A Caregiver from family should ideally ensure that Credit cards and cheque books are secure with them during the patient’s phase of full blown mania. Bipolar Disorder affected have been known to blow away lifetime savings in a few weeks of indiscretion. Borrowing is a necessity of our times, something that there might be no way to avoid. Special care needs to be taken by Caregiver to ensure that Loans are taken only for productive purposes and that repayment of these will not add undue pressure on cash flows.
10) Make a Will
While everyone of us needs to make a will, our community needs to ensure certain steps are taken to enable smooth transmission of wealth to legal heirs. A Certificate by a Doctor stating that the Will has been made and signed by you in a sound frame of mind is necessary to preclude someone challenging the validity of the Will. I have been told that a Doctor’s signature as a Witness to the Will is and added precaution.
A Financial Plan must consider other factors such as Tax planning & cash flow management. Am not elaborating on these in this article.
I have not mentioned the importance of having Health Insurance for a reason. As of now, Mental Illness is an exclusion in most products offered by Insurers. A few insurers, though, have launched products which cover mental illness. The IRDA has given the Insurers a deadline of 1st April, 2020 to ensure all Health Insurance policies cover Mental Illness on the same terms as Physical illness. One should make use of this opportunity to get oneself secured on this front.
Similarly, Life Insurance, an otherwise fundamental aspect of Financial Planning, might be out of bounds for our community due to Insurers’ reluctance to take on the risk. (I am thankful to Life Insurance Corporation of India for covering me for a substantial amount despite my disclosure about Bipolar Disorder.)
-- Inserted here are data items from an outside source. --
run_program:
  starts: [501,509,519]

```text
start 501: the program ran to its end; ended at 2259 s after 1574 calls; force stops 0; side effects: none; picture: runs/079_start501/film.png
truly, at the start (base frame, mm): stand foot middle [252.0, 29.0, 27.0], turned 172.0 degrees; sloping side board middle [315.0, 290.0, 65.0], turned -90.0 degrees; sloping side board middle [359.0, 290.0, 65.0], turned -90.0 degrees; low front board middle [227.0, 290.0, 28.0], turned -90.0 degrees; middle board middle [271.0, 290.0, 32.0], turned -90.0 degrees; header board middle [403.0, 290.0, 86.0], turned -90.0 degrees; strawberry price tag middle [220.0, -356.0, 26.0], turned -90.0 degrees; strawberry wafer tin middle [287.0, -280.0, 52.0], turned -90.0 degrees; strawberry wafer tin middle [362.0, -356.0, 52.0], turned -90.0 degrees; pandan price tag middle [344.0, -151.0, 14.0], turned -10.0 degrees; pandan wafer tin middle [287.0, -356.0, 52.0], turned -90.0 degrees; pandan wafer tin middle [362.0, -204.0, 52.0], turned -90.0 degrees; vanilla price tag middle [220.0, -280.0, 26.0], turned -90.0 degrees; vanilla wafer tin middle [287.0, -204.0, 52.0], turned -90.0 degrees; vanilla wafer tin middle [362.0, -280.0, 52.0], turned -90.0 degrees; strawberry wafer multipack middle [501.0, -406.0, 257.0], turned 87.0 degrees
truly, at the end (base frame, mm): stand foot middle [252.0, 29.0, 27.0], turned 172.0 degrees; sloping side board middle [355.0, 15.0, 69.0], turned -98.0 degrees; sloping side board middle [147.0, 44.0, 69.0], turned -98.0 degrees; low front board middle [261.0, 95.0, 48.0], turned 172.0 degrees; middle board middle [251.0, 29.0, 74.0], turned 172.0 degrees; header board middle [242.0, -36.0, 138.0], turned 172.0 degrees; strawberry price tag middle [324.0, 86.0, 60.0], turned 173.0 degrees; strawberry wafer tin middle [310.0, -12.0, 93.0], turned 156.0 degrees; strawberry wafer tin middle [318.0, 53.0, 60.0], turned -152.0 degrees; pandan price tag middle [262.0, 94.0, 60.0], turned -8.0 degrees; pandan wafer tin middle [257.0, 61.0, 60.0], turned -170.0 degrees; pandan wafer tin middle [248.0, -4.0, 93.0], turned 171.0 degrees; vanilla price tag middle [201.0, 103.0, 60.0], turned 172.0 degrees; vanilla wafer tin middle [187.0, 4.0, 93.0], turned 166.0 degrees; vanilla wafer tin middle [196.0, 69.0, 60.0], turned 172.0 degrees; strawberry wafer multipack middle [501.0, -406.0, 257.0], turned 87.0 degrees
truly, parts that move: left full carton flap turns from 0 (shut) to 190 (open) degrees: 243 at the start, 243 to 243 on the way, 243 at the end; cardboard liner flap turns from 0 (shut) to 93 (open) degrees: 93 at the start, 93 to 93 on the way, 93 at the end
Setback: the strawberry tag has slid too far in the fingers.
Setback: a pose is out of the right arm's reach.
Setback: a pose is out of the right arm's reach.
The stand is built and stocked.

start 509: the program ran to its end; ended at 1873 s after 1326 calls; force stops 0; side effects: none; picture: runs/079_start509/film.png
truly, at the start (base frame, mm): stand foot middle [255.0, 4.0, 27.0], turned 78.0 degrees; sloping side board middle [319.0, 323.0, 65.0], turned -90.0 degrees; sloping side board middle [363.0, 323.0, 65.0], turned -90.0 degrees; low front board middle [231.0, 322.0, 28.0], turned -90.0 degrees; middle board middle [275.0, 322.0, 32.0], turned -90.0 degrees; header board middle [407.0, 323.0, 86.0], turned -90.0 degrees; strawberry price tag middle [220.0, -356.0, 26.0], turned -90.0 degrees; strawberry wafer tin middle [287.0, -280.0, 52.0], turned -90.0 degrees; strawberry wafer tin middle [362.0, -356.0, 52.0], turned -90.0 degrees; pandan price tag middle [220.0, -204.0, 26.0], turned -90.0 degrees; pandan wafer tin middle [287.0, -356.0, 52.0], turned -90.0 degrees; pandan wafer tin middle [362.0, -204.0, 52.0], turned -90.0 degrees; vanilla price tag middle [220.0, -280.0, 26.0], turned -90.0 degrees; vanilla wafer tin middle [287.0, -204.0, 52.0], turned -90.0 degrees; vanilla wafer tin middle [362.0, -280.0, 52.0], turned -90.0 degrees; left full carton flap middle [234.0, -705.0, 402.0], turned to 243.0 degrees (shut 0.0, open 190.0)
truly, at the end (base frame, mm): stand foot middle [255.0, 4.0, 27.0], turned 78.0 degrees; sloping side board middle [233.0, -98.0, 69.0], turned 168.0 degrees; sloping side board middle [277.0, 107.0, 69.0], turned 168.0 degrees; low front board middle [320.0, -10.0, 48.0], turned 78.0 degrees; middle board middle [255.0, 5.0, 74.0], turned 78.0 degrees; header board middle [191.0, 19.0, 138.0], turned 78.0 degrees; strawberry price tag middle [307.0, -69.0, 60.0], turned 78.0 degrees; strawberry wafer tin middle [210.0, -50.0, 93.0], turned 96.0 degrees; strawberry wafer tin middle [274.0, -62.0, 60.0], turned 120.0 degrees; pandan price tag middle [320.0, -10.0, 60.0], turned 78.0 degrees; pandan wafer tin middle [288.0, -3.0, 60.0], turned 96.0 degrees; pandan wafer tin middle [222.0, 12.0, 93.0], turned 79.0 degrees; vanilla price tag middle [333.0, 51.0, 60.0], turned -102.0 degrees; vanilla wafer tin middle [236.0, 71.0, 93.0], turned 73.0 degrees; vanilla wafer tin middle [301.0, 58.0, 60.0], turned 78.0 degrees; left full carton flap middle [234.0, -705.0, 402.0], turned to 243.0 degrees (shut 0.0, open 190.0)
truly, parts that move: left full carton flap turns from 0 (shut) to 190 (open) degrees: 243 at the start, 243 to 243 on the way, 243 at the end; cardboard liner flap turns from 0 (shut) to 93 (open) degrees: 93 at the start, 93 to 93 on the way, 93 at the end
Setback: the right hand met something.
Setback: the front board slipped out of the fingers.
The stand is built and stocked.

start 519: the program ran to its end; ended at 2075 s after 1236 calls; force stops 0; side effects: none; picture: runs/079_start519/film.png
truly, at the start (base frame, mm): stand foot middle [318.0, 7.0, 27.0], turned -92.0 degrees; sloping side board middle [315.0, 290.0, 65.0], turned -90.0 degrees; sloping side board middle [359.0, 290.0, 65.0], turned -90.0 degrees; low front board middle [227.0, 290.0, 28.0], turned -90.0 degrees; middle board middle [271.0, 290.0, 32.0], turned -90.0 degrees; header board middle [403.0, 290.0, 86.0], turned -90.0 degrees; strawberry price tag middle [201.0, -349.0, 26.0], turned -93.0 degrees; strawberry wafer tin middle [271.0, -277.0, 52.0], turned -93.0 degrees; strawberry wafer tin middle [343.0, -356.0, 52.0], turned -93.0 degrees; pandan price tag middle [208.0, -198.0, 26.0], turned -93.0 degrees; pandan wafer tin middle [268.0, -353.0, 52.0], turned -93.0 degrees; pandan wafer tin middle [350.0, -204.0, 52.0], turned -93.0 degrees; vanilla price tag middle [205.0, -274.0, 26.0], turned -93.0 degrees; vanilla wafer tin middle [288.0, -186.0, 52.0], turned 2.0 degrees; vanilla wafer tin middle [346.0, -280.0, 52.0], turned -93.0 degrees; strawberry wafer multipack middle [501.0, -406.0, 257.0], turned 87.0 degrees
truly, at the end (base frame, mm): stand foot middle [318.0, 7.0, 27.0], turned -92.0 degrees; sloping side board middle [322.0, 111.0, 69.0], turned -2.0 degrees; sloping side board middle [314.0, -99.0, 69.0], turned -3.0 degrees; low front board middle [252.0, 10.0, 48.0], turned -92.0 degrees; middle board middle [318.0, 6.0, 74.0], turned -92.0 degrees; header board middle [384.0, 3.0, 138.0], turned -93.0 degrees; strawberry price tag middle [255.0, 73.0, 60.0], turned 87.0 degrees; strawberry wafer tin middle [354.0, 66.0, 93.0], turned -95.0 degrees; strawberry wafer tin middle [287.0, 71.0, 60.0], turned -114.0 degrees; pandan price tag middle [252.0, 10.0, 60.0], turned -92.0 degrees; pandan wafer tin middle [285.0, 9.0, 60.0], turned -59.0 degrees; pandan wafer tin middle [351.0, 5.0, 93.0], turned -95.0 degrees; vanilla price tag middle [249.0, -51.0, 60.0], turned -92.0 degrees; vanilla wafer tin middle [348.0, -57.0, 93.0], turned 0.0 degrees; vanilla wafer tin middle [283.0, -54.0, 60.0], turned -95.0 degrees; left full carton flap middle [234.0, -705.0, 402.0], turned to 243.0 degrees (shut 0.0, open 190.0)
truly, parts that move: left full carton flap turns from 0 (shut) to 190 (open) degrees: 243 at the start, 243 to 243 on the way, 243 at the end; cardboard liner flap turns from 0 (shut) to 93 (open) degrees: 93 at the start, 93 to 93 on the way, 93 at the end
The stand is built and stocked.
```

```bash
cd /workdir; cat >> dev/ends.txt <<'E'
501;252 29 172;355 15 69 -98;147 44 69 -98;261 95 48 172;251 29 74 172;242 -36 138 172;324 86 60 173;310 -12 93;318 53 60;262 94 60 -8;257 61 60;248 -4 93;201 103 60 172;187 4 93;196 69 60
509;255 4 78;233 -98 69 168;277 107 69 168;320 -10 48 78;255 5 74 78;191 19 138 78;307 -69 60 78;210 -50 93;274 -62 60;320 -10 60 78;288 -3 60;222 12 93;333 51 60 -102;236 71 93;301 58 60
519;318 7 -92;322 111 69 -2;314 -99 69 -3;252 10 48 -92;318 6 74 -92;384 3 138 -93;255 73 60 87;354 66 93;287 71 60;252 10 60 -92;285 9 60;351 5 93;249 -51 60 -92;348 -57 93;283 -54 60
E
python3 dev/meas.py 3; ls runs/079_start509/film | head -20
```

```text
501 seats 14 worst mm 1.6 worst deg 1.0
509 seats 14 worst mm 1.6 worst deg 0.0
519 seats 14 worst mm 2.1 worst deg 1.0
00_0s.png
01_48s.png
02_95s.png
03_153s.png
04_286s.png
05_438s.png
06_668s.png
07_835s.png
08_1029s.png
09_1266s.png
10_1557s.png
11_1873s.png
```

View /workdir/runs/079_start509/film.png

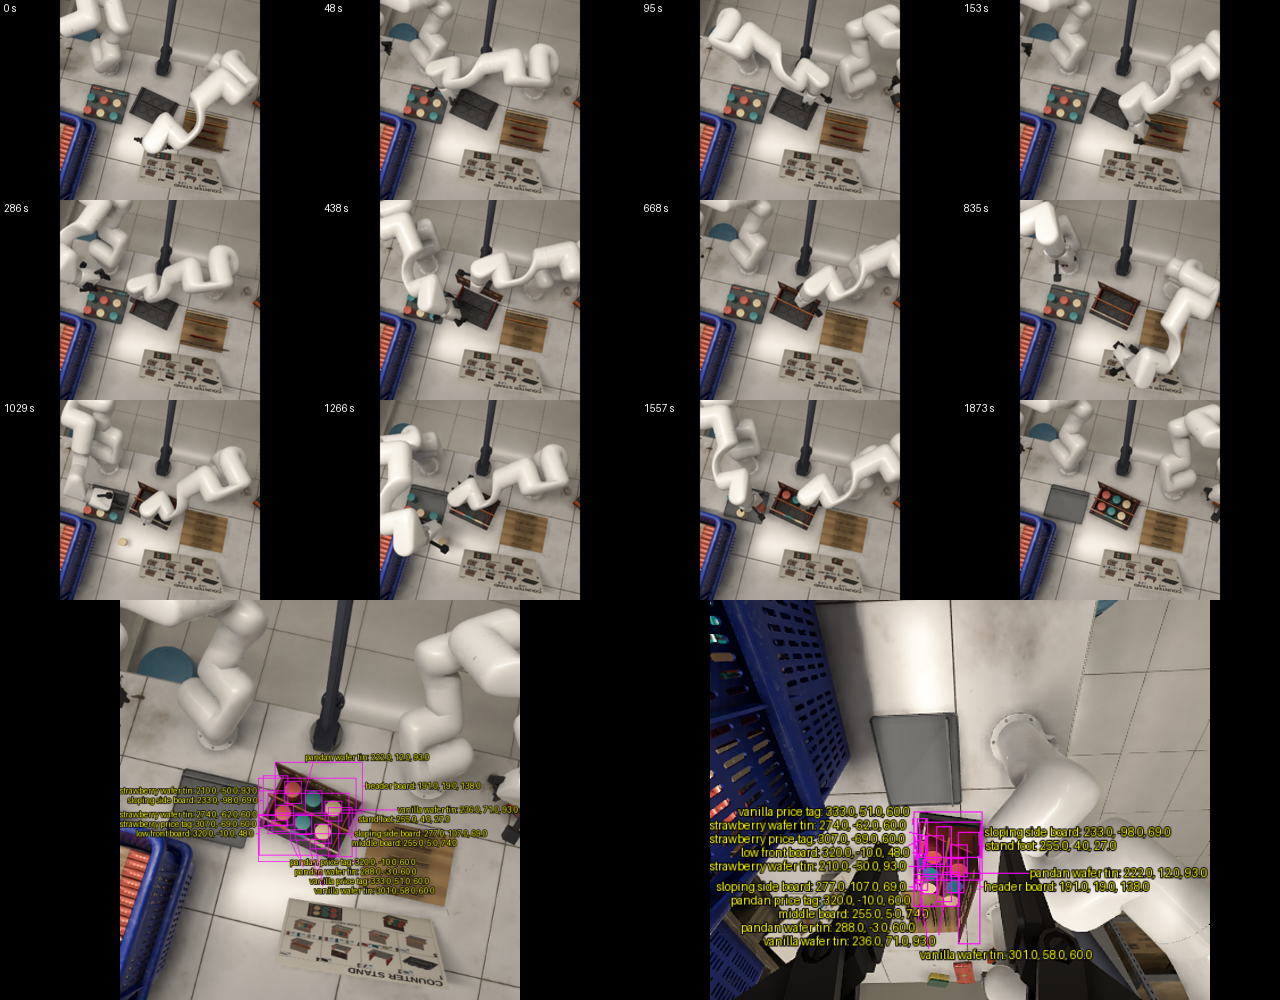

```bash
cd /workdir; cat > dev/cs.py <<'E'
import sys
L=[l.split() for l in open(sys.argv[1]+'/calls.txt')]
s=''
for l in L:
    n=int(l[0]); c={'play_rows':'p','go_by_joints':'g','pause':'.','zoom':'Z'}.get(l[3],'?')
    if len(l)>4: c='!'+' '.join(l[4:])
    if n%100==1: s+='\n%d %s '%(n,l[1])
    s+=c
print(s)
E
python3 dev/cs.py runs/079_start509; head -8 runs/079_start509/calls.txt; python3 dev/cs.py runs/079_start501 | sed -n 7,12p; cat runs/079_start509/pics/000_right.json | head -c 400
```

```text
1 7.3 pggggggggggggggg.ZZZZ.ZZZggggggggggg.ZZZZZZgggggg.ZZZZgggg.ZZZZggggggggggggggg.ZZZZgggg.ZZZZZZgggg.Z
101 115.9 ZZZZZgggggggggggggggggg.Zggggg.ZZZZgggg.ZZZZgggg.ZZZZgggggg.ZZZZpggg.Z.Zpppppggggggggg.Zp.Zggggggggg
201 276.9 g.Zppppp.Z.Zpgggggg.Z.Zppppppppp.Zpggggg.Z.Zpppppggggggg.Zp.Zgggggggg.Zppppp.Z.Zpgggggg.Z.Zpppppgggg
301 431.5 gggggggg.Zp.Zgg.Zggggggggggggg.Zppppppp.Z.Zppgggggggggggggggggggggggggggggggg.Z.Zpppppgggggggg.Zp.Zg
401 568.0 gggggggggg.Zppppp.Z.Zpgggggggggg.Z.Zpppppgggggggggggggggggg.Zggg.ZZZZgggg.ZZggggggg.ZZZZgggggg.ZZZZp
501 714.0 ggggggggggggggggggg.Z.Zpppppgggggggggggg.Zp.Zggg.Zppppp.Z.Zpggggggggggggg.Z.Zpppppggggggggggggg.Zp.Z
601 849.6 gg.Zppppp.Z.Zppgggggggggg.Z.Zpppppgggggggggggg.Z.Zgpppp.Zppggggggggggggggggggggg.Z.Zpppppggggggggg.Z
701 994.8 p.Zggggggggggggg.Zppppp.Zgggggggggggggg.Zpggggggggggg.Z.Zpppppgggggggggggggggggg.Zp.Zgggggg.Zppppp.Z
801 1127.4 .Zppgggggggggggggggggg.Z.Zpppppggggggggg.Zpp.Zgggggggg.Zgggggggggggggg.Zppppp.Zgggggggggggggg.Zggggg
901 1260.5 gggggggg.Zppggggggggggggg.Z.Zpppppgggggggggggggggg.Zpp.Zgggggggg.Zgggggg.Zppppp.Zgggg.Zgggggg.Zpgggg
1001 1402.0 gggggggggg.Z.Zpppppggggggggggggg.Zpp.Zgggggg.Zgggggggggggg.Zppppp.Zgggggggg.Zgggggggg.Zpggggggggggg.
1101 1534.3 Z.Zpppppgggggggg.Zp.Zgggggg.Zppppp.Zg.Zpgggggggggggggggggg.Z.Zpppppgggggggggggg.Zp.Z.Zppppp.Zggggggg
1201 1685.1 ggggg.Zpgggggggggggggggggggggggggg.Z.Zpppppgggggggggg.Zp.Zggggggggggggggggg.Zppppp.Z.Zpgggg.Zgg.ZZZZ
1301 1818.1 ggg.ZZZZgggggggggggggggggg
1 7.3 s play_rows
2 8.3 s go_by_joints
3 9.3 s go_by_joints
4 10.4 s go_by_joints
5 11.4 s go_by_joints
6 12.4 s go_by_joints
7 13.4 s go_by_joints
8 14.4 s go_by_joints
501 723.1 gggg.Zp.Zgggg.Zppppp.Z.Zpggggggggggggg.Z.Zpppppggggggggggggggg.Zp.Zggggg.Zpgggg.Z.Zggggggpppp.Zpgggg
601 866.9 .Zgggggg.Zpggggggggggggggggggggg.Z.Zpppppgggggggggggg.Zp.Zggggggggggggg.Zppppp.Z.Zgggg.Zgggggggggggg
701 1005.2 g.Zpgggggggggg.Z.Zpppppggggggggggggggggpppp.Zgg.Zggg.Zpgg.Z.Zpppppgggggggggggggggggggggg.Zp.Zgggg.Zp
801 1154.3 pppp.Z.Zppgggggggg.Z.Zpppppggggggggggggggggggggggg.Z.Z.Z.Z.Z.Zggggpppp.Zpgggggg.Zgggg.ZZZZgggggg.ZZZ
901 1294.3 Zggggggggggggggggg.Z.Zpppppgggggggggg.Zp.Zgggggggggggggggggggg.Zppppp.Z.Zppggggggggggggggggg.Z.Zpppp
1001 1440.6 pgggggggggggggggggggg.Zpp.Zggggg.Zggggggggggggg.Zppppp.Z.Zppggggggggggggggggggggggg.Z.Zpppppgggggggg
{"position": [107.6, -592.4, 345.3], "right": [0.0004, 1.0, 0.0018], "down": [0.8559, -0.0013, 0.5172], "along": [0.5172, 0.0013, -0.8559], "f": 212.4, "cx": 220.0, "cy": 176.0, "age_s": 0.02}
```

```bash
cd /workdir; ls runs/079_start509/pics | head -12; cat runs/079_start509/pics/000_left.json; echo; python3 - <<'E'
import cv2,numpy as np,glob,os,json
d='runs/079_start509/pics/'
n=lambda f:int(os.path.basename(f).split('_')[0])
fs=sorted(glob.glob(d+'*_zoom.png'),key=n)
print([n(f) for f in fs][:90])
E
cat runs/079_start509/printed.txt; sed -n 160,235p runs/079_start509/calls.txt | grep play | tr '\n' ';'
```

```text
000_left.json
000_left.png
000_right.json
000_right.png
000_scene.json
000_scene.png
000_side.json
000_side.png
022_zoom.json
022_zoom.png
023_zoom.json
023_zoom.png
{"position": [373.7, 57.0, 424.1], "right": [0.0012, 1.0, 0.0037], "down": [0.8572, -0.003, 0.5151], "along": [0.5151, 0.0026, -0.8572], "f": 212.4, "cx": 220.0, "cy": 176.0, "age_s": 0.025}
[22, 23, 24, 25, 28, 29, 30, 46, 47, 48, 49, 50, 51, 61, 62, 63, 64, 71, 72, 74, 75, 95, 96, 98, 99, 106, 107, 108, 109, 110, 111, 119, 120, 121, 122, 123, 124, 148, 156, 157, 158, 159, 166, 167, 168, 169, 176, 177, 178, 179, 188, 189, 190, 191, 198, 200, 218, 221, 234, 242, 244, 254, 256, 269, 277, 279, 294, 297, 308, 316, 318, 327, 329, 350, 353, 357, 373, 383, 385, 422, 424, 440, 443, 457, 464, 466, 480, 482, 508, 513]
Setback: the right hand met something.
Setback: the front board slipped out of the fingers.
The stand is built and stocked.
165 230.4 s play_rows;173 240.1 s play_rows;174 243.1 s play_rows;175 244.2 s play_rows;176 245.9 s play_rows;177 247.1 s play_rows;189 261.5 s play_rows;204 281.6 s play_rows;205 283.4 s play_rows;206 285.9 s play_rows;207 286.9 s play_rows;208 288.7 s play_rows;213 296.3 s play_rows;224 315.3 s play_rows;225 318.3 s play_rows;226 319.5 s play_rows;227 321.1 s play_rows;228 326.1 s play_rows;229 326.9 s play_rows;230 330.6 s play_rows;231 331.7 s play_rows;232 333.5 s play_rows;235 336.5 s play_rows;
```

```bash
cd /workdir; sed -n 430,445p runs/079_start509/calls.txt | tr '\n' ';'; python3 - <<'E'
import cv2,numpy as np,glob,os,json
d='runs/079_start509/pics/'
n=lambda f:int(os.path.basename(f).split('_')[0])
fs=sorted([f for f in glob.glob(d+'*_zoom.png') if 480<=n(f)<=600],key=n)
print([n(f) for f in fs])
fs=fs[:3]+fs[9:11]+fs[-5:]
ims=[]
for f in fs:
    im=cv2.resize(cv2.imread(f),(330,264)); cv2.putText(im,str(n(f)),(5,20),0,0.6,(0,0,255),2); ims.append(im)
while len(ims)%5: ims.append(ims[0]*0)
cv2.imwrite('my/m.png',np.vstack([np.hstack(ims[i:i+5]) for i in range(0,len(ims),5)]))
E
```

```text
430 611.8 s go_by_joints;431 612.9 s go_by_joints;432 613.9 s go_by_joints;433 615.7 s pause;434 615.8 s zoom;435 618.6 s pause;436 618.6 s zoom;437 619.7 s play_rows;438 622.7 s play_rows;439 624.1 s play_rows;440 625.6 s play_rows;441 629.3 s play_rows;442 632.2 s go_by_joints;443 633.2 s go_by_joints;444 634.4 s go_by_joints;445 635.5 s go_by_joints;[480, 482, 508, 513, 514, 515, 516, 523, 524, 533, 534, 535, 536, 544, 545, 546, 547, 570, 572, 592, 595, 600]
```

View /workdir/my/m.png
My Presentation on Financial Planning~
How have I gathered all this knowledge? I had a career as an Insurance Agent with Life Insurance Corporation of India. This led to an in depth study of financial planning as well.
Guess what, it helped me secure myself and my family financially to a great extent. It is never too late to choose a path of prudence. Hope this article motivates you to commit yourself to a life of Financial discipline.